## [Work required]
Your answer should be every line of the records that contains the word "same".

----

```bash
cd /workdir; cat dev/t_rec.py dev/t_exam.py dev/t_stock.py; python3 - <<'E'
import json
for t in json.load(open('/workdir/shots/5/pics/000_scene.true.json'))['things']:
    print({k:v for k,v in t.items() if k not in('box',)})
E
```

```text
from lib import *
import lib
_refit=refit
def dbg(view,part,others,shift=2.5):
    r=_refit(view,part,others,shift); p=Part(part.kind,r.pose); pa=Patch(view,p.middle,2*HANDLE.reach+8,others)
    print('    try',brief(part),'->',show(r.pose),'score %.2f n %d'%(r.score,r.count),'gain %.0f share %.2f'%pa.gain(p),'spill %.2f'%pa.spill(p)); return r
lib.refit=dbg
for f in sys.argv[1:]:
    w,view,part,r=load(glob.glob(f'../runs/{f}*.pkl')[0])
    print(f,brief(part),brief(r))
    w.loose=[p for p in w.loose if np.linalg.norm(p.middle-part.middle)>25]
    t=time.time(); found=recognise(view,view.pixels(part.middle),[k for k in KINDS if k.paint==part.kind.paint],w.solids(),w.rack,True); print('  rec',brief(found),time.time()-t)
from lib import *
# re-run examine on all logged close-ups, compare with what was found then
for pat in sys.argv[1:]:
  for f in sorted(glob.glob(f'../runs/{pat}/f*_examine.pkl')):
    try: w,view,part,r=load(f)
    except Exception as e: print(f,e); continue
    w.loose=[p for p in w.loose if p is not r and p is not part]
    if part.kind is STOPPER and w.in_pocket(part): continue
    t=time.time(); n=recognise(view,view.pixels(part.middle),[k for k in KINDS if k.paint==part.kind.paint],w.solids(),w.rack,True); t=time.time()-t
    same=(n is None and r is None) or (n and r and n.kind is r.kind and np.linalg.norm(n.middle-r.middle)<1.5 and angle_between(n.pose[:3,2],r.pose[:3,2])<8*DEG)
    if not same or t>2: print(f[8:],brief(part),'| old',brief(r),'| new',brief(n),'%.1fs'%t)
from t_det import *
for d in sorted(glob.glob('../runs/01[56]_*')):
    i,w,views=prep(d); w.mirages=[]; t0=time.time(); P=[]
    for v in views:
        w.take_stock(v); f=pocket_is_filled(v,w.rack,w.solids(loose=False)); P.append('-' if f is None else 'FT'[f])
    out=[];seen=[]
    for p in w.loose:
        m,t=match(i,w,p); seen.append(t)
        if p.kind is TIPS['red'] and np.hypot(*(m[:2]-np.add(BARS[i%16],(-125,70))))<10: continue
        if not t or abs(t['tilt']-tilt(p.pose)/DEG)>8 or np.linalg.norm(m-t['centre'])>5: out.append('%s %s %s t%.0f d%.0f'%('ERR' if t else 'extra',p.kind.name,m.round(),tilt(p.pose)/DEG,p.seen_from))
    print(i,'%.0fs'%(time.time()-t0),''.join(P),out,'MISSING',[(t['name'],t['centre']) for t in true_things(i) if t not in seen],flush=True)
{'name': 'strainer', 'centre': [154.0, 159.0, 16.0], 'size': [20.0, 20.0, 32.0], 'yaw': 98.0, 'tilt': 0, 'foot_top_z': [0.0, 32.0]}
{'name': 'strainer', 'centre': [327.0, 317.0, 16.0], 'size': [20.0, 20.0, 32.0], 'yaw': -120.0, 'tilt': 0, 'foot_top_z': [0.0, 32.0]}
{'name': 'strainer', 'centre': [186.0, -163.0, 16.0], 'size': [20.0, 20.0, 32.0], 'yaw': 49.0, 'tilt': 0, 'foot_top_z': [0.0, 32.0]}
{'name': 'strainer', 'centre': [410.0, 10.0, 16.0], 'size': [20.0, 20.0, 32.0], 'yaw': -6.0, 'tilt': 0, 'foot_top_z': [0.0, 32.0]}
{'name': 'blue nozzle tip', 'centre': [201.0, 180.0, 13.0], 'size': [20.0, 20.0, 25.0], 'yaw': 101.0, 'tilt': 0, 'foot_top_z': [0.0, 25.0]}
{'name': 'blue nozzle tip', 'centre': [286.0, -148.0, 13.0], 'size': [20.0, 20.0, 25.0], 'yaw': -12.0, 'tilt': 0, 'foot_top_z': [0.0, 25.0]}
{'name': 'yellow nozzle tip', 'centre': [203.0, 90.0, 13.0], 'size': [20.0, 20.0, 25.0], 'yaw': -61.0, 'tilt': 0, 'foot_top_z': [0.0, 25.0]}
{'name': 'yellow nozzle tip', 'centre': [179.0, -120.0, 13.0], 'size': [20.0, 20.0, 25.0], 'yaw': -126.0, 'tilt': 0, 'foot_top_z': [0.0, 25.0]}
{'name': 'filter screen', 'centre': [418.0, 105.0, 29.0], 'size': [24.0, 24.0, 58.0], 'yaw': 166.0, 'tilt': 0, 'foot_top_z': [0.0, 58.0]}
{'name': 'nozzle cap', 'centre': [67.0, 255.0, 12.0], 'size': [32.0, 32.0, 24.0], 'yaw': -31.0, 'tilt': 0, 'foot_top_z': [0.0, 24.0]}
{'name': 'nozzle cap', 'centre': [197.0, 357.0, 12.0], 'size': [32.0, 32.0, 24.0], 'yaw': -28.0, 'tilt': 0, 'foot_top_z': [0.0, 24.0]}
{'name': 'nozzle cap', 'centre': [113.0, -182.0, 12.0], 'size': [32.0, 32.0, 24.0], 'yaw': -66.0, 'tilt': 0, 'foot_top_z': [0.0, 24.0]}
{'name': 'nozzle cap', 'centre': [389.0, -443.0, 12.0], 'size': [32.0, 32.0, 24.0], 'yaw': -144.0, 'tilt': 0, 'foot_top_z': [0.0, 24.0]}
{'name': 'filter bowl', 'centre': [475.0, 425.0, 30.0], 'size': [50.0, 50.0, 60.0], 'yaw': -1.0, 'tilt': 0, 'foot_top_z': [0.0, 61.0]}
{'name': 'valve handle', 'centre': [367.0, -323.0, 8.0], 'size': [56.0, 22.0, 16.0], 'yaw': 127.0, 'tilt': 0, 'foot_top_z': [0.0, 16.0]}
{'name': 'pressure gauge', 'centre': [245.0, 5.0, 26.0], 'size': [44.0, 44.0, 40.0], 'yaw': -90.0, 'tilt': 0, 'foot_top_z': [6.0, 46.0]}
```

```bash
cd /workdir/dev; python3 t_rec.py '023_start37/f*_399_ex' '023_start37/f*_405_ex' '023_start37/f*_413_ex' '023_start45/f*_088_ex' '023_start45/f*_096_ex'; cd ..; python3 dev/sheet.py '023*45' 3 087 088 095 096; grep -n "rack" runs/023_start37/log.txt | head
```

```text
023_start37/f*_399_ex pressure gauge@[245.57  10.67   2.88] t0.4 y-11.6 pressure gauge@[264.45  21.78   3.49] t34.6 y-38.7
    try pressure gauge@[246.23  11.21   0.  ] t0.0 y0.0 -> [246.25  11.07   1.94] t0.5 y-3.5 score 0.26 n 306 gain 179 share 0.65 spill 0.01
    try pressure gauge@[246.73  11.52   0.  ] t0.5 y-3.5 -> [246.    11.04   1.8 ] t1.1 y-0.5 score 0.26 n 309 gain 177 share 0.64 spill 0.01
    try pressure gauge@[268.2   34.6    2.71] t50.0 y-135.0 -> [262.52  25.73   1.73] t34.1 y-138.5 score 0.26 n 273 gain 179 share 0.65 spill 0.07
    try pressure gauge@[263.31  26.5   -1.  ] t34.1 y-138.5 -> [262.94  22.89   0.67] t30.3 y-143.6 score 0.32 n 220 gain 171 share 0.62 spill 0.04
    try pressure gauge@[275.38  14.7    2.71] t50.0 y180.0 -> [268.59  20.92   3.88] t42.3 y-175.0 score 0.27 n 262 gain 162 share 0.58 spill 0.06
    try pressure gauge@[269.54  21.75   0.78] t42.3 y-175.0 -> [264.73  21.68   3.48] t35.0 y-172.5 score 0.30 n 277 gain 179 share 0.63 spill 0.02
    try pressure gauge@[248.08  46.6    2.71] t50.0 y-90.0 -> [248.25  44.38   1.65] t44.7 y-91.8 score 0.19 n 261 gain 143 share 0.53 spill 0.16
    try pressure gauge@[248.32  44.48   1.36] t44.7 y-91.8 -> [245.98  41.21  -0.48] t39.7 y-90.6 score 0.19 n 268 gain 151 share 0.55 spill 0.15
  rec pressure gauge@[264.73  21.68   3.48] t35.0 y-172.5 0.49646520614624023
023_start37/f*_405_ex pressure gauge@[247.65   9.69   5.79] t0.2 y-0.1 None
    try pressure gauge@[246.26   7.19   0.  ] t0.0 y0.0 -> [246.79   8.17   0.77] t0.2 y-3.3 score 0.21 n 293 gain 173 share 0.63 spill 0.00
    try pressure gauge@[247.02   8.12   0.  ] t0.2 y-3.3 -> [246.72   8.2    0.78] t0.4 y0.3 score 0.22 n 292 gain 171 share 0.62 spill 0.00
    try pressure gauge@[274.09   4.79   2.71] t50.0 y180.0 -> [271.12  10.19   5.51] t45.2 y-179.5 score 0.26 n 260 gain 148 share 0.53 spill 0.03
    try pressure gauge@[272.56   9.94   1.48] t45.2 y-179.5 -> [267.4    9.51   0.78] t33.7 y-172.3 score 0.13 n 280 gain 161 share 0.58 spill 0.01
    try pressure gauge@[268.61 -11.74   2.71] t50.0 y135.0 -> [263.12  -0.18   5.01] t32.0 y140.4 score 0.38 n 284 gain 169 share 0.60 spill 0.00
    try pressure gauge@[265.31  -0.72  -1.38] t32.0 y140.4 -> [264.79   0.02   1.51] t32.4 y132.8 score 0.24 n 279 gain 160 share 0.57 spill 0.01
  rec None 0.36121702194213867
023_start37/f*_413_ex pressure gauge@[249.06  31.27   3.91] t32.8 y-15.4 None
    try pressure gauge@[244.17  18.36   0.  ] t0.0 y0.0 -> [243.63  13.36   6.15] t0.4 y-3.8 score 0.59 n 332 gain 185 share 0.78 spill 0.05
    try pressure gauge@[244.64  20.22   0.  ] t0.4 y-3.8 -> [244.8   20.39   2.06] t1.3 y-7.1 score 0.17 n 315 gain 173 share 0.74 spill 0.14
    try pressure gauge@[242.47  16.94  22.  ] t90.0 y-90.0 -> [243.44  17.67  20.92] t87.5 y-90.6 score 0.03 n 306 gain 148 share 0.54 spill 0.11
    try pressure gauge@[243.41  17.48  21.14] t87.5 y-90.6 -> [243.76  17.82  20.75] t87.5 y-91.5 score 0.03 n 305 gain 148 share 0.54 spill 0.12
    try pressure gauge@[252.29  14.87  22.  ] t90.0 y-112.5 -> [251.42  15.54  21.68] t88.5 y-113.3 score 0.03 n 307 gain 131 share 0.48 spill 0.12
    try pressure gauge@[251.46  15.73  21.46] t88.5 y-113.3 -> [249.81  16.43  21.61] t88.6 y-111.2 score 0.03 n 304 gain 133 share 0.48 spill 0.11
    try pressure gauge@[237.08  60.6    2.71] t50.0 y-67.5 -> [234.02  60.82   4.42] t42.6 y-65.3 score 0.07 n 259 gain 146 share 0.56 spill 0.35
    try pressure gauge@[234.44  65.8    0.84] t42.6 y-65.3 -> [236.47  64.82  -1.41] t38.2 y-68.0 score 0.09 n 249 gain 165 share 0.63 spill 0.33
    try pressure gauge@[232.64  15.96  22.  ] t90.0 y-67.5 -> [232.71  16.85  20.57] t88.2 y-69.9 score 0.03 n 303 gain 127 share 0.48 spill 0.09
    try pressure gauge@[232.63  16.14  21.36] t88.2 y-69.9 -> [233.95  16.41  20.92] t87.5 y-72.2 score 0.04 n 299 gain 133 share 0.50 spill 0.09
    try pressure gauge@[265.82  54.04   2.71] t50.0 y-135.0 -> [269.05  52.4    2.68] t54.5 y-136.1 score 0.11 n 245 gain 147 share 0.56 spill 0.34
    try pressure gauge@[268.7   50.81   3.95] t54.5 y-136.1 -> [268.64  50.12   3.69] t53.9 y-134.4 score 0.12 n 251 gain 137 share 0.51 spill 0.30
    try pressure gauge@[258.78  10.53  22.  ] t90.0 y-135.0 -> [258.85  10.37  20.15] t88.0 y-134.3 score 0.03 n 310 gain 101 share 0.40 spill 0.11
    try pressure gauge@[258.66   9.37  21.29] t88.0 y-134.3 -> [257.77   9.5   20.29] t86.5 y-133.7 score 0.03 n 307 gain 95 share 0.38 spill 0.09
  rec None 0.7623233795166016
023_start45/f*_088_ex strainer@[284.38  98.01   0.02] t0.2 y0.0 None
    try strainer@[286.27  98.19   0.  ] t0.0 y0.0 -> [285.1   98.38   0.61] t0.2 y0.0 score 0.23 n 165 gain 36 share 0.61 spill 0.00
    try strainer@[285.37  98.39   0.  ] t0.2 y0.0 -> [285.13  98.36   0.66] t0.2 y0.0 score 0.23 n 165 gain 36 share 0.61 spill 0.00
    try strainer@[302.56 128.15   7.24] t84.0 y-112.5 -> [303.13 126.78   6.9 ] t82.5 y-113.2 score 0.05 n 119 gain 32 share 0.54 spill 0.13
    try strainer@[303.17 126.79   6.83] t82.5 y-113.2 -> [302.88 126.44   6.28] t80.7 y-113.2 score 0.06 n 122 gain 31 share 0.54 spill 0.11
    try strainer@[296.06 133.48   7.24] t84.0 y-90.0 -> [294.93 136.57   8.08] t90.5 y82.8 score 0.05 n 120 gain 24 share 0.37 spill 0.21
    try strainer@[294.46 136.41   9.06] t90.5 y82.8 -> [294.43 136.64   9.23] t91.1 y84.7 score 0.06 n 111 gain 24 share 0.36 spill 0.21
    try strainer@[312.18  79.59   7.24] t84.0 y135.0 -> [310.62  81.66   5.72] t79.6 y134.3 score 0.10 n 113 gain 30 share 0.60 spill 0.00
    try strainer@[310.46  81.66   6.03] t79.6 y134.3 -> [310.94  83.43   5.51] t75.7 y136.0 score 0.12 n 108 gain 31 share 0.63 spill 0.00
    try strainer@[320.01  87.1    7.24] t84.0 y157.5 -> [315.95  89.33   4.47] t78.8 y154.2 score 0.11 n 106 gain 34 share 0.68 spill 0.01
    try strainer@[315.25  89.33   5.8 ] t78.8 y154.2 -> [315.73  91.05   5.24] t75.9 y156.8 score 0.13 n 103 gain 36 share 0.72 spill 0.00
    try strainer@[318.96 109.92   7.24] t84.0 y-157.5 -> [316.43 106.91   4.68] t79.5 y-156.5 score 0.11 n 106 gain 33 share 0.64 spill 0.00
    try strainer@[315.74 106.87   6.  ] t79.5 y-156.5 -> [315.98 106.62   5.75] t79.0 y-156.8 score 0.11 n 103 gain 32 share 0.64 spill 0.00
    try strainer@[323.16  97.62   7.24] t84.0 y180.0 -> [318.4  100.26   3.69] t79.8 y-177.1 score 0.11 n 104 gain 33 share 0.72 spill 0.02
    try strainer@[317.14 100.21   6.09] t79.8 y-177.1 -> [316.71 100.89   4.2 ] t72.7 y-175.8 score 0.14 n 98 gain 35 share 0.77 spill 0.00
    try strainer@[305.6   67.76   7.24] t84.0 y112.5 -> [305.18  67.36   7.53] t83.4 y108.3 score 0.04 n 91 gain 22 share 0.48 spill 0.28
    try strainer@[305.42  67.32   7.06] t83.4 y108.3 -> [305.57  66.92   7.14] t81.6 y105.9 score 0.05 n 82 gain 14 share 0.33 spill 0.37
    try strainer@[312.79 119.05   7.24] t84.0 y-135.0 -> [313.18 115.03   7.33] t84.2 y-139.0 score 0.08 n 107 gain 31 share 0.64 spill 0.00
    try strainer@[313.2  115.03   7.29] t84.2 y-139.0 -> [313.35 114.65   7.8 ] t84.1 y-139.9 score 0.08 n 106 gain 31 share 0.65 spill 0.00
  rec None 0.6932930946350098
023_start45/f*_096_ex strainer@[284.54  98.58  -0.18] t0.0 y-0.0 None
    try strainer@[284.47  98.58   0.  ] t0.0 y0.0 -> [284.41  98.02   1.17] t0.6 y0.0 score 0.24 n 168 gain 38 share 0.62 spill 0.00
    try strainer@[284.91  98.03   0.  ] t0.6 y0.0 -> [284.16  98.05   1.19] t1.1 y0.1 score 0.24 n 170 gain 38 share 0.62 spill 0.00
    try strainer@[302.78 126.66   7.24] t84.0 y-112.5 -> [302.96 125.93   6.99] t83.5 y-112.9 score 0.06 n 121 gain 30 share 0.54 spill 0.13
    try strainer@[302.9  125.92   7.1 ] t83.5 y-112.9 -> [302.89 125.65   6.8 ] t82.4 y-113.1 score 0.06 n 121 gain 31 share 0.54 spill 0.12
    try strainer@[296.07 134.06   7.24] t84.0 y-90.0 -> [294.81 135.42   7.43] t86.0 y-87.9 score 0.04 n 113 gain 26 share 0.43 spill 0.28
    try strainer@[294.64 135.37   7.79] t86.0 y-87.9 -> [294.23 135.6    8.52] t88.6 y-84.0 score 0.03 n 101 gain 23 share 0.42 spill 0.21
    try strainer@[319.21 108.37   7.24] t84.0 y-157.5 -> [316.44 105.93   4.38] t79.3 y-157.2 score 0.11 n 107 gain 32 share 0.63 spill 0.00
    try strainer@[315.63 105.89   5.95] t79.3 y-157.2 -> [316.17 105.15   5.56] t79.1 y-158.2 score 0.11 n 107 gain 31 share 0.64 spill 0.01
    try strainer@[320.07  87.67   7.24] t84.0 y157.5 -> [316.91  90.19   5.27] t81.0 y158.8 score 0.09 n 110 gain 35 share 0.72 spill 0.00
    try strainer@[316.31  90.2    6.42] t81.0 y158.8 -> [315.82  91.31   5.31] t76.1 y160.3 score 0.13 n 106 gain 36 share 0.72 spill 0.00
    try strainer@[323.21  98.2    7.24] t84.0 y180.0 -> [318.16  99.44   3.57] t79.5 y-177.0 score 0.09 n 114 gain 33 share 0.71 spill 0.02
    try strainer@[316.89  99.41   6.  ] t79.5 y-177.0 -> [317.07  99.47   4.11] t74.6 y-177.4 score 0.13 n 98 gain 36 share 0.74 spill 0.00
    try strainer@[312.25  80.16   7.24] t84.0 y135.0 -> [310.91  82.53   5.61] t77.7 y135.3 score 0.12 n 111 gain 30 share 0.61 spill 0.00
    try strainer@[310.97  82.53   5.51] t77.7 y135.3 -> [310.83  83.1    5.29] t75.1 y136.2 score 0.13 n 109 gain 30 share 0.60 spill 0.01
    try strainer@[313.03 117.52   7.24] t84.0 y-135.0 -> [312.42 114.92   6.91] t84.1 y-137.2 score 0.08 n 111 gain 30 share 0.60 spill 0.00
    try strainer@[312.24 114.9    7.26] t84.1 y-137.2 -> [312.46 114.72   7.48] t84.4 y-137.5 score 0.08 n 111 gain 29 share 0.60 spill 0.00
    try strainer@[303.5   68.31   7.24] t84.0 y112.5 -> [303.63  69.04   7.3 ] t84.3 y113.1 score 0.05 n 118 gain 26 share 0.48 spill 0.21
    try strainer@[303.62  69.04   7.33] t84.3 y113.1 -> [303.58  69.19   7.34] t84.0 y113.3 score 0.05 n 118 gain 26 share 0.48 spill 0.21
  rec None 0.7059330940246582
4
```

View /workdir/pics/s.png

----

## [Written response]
    same=(n is None and r is None) or (n and r and n.kind is r.kind and np.linalg.norm(n.middle-r.middle)<1.5 and angle_between(n.pose[:3,2],r.pose[:3,2])<8*DEG)
    if not same or t>2: print(f[8:],brief(part),'| old',brief(r),'| new',brief(n),'%.1fs'%t)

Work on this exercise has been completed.